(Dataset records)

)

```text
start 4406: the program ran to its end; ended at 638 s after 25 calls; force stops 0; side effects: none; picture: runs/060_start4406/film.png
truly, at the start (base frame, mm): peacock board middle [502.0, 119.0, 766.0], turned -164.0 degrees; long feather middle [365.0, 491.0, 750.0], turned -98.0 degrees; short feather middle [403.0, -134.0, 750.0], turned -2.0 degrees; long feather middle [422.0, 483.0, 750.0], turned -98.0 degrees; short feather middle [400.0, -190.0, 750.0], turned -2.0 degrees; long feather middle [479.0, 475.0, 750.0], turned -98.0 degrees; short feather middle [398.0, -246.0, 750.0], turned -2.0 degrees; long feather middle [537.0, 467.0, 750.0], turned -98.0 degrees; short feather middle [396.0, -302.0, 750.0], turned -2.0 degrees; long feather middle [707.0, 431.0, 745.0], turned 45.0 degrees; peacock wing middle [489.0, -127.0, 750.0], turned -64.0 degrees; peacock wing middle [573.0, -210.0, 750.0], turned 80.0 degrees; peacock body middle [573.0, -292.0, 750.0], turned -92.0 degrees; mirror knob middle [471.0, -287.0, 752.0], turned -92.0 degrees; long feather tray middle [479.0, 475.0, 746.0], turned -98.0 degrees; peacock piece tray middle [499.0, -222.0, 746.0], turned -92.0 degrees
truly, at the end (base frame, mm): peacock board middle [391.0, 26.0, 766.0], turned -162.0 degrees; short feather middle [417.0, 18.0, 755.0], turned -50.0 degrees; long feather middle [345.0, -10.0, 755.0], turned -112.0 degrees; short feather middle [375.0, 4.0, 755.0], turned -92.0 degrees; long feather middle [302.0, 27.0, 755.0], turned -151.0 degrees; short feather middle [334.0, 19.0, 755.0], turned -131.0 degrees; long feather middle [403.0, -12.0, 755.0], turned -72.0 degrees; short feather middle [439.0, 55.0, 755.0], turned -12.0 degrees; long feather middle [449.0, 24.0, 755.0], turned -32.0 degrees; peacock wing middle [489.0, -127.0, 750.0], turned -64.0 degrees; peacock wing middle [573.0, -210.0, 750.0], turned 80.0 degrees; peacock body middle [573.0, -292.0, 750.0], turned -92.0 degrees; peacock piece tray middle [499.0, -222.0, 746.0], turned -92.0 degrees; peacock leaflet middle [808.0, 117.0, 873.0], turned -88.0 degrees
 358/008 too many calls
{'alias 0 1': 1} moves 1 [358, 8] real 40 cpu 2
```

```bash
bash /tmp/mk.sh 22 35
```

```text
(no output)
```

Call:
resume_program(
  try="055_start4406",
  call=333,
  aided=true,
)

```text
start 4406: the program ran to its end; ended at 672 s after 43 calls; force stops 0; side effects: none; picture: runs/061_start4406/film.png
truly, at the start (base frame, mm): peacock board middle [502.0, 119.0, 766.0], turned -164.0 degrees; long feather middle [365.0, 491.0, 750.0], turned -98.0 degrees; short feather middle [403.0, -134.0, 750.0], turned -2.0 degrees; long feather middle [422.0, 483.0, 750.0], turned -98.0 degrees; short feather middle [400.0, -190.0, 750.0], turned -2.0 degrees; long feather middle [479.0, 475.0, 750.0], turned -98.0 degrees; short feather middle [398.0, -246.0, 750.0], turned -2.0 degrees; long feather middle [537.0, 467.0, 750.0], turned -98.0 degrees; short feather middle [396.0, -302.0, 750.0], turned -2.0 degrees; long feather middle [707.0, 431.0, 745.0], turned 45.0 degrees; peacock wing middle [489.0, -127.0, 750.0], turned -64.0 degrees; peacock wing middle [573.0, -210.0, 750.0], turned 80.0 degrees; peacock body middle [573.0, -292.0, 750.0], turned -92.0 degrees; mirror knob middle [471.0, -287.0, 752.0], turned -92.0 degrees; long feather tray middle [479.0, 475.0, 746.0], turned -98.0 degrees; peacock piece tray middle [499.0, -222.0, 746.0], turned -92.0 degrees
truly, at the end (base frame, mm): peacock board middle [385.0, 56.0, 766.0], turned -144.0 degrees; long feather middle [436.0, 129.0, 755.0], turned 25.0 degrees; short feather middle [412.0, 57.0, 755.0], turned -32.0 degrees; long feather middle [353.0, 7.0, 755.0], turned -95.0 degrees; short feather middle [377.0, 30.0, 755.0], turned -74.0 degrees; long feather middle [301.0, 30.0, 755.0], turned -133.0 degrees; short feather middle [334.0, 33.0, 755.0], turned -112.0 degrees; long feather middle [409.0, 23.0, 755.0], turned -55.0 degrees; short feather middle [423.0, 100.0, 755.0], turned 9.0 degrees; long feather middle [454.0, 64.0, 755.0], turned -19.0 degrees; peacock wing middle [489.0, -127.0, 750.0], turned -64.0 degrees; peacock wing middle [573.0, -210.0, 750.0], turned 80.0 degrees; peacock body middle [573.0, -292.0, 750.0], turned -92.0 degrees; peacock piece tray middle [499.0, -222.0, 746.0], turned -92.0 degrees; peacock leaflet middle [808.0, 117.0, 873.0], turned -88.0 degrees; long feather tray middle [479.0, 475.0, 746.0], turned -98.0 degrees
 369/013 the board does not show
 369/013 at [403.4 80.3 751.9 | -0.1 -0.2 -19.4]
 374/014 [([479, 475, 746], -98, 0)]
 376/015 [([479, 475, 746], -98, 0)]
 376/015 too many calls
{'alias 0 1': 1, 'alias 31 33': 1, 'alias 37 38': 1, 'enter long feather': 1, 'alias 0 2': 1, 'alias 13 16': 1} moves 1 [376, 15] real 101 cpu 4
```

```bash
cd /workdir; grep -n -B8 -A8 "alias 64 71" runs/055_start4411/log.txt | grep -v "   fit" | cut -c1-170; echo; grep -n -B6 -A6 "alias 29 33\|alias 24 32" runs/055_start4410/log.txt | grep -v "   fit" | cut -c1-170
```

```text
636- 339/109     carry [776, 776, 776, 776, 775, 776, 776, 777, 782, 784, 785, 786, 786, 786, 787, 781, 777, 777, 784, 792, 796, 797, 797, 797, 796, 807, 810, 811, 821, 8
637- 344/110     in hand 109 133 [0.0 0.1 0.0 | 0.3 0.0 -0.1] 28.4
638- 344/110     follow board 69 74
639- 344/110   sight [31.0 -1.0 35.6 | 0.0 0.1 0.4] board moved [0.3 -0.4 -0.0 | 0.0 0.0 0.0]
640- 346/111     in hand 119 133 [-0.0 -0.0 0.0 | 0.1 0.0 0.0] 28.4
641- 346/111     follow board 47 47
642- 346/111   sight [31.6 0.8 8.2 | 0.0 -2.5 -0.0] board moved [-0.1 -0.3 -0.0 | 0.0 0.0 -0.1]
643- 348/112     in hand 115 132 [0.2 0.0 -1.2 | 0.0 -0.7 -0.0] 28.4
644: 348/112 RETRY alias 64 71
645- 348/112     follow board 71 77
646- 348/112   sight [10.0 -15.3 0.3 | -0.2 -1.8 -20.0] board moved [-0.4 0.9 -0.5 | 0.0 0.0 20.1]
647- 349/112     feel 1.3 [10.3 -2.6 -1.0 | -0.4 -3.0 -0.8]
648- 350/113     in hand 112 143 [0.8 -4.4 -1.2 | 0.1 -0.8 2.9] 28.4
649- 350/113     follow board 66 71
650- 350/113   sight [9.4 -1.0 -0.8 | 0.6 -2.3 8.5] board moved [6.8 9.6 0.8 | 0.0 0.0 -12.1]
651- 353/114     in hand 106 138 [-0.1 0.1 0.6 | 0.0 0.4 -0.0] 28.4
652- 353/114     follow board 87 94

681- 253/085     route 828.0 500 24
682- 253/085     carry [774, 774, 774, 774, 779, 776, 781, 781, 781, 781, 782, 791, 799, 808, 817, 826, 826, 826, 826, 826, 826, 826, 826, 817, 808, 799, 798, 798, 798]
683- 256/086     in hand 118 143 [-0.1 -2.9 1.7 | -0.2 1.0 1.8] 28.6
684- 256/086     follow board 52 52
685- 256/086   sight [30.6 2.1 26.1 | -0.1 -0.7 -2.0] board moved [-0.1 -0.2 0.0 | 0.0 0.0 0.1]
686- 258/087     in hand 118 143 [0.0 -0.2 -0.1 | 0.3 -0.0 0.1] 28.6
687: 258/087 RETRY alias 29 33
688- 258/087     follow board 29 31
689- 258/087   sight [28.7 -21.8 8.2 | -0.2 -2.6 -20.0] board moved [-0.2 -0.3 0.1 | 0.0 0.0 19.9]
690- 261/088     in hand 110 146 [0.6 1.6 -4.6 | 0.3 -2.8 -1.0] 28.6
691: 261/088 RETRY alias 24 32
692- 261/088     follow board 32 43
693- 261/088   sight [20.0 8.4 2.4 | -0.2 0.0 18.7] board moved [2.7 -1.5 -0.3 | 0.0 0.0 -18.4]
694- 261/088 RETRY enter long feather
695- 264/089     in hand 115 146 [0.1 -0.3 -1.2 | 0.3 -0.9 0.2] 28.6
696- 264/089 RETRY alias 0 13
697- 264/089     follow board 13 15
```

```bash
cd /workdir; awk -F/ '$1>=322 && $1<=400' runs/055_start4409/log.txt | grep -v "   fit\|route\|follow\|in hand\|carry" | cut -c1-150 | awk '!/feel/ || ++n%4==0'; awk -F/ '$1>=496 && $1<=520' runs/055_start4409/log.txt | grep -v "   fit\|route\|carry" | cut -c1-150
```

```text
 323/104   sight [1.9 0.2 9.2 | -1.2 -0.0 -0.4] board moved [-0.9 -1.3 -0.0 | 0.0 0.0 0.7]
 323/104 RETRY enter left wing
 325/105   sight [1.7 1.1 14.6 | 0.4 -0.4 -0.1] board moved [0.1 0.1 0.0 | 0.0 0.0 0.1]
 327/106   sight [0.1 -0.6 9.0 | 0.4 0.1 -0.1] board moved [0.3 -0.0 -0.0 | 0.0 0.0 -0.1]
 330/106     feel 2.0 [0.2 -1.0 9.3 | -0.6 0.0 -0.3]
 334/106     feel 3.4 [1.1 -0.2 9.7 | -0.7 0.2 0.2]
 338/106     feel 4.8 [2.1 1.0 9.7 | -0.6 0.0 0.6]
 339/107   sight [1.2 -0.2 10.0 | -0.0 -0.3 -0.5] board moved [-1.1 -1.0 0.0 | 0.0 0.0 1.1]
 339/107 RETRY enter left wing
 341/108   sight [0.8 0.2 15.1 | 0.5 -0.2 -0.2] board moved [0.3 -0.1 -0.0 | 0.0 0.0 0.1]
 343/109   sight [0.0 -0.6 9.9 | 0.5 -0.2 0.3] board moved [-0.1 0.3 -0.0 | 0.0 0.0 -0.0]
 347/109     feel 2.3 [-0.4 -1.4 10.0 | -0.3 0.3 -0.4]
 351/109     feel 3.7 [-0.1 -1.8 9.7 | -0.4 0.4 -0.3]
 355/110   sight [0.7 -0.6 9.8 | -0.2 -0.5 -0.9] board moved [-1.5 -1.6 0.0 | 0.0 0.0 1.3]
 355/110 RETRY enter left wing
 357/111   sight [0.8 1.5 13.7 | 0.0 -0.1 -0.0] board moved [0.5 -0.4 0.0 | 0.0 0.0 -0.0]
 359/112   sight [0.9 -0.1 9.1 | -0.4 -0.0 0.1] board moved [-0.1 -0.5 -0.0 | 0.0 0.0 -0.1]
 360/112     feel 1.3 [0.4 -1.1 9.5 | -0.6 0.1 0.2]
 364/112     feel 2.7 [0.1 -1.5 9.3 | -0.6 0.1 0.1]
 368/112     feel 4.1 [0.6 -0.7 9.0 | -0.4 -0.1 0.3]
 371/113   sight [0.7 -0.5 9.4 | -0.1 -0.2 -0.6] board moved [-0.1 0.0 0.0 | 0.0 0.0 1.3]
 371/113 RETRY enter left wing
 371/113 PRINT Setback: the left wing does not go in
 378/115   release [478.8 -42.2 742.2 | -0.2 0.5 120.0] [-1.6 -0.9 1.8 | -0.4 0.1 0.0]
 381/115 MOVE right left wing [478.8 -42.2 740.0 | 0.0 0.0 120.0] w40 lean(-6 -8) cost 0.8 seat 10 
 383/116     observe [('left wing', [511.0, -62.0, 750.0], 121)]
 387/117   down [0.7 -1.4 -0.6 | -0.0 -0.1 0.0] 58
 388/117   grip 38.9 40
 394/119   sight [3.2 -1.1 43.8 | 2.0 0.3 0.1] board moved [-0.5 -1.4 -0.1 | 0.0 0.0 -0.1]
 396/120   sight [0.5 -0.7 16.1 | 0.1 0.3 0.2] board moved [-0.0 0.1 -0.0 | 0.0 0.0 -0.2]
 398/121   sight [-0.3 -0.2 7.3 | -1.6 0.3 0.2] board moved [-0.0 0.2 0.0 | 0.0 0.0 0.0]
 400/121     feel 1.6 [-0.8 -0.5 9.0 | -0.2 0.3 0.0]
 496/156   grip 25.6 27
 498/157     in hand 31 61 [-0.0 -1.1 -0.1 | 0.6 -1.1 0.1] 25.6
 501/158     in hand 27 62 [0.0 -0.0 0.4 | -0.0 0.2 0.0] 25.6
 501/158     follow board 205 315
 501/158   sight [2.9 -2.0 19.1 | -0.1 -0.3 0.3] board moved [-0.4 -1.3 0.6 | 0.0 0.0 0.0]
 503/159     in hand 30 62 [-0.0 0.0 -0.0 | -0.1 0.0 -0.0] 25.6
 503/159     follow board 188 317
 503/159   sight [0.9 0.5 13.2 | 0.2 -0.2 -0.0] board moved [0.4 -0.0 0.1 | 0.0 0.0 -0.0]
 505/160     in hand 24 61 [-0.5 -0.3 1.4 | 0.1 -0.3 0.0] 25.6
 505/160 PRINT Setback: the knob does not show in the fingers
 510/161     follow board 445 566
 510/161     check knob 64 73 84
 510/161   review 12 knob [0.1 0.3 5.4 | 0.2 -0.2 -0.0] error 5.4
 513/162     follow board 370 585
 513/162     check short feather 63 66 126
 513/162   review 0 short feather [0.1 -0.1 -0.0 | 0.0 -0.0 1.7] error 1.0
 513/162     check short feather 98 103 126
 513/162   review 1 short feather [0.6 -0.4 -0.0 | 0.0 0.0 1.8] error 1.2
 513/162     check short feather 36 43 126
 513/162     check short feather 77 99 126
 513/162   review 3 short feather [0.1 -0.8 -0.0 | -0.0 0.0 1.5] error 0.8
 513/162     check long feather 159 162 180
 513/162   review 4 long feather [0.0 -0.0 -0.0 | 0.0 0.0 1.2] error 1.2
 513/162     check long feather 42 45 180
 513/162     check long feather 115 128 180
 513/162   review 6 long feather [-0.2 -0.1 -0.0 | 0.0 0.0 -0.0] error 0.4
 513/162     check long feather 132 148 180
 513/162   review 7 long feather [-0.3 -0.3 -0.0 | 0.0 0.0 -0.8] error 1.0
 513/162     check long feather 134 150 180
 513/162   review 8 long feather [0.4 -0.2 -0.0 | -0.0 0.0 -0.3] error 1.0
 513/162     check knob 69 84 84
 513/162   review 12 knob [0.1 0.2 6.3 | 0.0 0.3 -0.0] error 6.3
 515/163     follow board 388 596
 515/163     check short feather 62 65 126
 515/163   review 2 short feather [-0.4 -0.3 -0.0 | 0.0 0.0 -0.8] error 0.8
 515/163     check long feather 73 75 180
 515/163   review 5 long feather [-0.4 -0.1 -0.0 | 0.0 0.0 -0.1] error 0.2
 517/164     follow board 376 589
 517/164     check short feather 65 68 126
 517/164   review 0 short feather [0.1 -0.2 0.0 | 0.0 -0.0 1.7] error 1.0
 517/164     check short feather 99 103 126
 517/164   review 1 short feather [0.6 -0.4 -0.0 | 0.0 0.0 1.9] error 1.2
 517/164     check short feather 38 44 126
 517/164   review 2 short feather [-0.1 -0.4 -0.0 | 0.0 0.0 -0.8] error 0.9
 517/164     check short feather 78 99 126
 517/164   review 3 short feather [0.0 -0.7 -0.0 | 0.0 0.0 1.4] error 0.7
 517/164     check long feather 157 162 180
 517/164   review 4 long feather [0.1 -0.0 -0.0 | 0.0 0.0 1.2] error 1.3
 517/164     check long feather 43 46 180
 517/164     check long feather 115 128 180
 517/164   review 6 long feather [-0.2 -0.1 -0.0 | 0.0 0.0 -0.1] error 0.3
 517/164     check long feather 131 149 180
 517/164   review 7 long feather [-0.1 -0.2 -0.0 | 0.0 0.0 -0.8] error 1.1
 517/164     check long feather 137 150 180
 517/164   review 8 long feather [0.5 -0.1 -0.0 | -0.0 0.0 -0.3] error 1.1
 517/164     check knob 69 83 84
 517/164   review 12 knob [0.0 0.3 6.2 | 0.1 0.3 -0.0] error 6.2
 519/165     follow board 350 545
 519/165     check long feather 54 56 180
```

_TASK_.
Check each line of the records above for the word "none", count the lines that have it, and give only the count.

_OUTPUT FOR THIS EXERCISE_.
2